Credit: lorrie.cranor.org

Carnegie Mellon University has received a five-year, $3 million grant from the National Science Foundation to launch a Ph.D. program in usable privacy and security. "Carnegie Mellon's CyLab Usable Privacy and Security (CUPS) Doctoral Training Program will offer Ph.D. students a new cross-disciplinary training experience that helps them produce solutions to ongoing tensions between security, privacy and usability," says Institute for Software Research associate professor Lorrie Cranor, associate professor in the Institute for Software Research, the Department of Engineering and Public Policy, and Carnegie Mellon CyLab.
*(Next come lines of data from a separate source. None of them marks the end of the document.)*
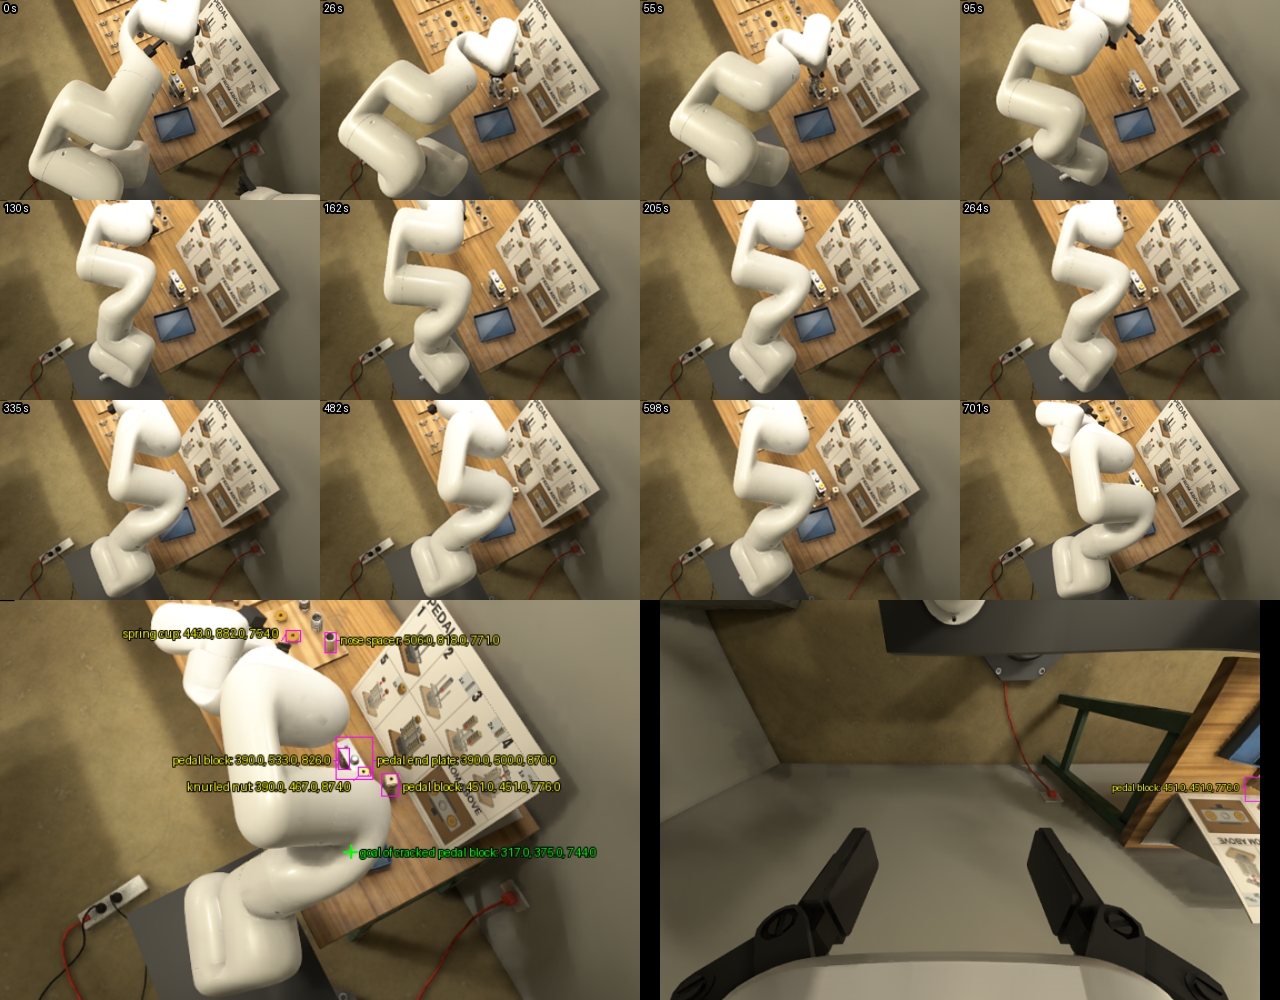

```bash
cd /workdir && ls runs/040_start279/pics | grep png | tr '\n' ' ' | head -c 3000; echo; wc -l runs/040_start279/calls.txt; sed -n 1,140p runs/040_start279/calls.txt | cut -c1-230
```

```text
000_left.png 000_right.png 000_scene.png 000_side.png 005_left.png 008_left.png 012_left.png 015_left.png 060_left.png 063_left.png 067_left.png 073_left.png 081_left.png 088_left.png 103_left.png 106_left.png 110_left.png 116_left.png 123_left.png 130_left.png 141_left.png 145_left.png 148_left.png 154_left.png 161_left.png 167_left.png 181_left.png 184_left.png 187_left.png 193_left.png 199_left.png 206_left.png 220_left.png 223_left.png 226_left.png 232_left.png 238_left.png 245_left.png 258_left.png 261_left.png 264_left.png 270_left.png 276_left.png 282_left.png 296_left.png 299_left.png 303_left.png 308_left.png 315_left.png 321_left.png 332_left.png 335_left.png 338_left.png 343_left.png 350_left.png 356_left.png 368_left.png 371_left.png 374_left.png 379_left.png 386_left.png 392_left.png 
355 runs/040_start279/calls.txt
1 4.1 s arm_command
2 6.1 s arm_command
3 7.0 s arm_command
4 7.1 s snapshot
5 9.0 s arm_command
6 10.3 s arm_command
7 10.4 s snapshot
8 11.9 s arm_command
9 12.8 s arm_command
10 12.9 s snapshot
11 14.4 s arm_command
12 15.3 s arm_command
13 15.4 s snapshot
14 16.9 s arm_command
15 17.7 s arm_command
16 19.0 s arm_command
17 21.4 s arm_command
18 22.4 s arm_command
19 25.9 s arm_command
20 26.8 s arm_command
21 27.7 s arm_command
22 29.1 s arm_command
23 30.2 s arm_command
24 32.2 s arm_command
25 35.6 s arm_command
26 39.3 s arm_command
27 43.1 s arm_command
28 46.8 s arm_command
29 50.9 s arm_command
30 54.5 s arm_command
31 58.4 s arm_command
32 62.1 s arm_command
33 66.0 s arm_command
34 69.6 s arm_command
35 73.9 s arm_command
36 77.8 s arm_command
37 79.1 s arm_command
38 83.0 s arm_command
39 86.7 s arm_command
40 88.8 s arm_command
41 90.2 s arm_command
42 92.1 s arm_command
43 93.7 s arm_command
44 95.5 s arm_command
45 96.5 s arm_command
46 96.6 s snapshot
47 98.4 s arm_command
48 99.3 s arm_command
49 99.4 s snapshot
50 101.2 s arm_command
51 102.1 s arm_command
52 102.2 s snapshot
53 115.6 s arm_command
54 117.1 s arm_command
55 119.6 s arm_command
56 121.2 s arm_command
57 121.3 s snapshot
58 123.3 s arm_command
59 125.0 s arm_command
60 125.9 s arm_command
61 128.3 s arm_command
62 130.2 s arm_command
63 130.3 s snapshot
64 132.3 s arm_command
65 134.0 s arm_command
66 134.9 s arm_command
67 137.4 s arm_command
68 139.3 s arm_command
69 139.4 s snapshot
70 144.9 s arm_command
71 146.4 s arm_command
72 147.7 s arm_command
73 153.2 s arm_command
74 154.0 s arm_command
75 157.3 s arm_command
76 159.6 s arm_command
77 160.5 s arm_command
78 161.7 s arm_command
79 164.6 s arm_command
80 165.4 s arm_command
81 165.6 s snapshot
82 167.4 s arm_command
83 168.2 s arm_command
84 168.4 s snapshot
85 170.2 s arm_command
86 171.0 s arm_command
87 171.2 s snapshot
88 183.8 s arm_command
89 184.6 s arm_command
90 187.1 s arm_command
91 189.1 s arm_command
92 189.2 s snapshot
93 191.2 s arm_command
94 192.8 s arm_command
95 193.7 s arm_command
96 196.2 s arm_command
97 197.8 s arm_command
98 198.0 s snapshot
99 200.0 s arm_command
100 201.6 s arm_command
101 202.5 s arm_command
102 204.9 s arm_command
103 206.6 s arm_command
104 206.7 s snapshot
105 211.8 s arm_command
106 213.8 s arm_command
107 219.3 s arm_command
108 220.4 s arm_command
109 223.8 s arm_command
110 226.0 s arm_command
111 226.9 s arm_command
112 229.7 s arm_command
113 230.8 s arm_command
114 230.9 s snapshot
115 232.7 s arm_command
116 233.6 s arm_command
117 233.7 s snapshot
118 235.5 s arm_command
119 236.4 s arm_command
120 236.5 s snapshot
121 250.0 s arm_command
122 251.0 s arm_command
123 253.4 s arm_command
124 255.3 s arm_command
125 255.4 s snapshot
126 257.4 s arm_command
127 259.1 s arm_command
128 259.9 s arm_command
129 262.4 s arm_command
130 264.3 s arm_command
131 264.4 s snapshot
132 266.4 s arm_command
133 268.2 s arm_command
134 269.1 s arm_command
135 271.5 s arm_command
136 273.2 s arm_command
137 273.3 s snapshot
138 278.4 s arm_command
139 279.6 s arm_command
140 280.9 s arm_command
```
Cranor says the CUPS doctoral training program is designed to give students classroom learning and collaborative research training through teams of mentors from various fields, internships, and summer seminars. Cranor says students will be expected to be actively involved in Carnegie Mellon's broad usable privacy and security research, which focuses on three approaches — finding ways to build systems that work without requiring humans in security-critical capacities, finding ways of making secure systems intuitive and easy to use, and finding ways to effectively teach humans to perform security-critical tasks.

"Internet users are told that they need to install anti-virus software and spam filters and follow all sorts of security rules, and come up with lots of complex passwords that they are not supposed to write down. Users are feeling overwhelmed, and we need to find ways of helping them stay safe," says Cranor.